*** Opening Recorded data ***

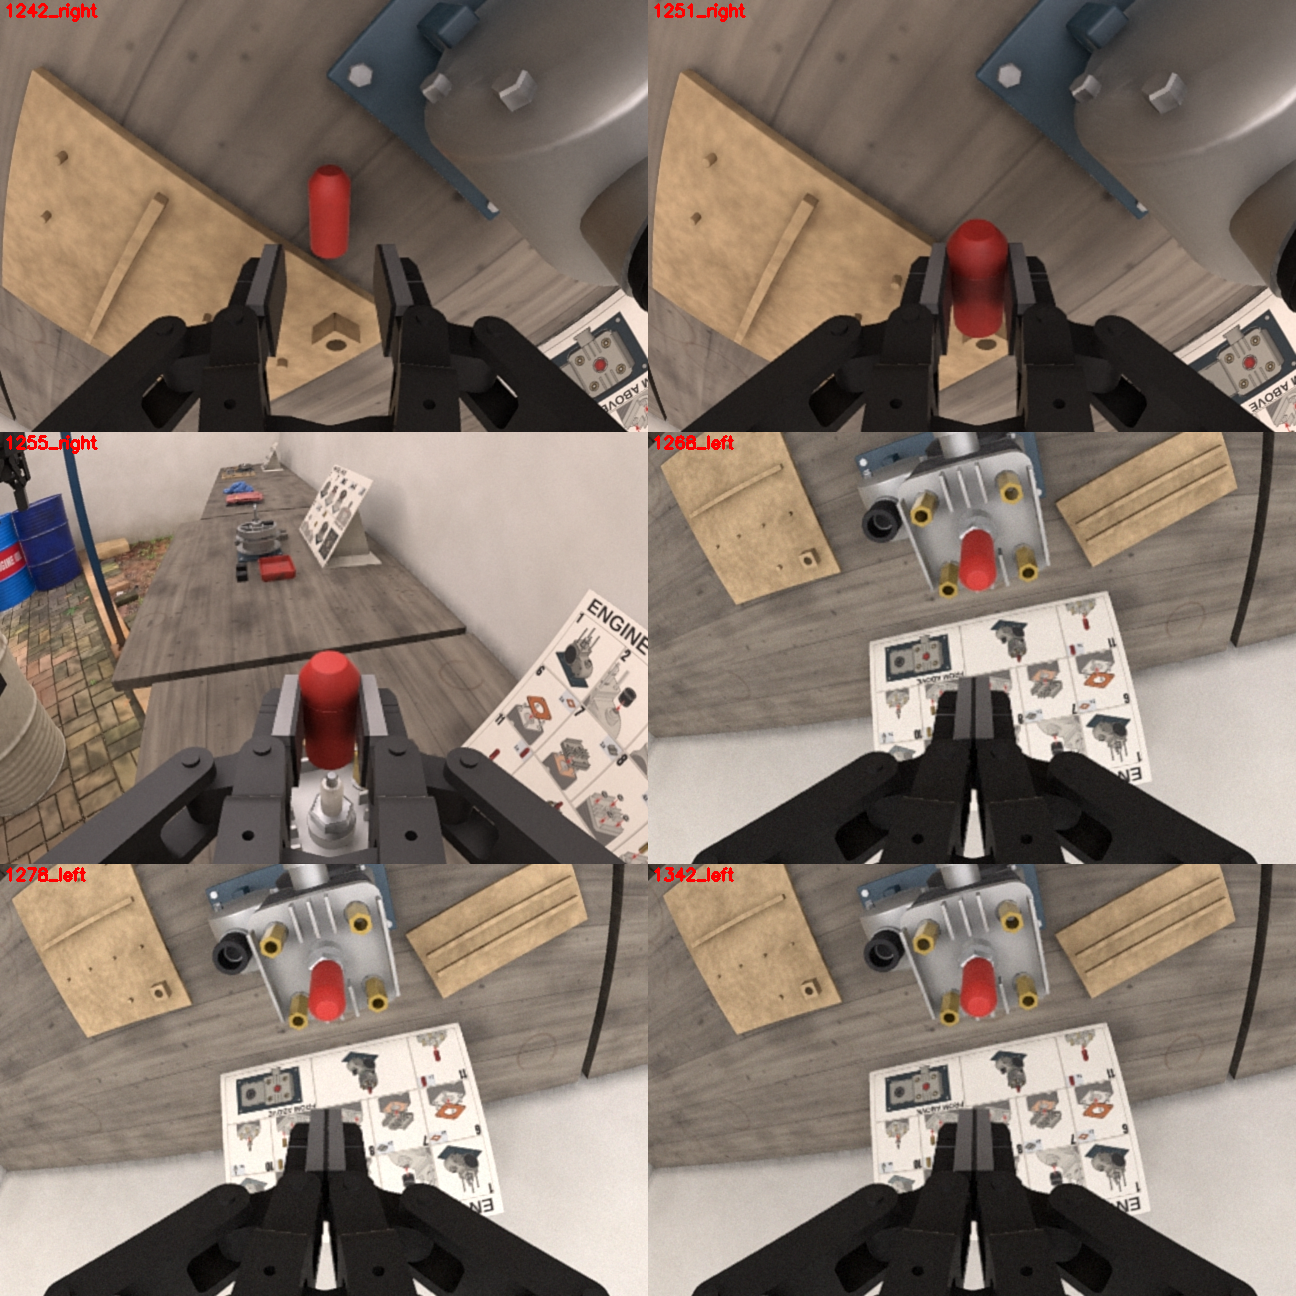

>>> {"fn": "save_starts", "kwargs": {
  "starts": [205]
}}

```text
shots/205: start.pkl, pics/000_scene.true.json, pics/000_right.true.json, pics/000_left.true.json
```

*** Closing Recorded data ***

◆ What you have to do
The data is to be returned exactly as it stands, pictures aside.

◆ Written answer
>>> {"fn": "save_starts", "kwargs": {
  "starts": [205]
}}

```text
shots/205: start.pkl, pics/000_scene.true.json, pics/000_right.true.json, pics/000_left.true.json
```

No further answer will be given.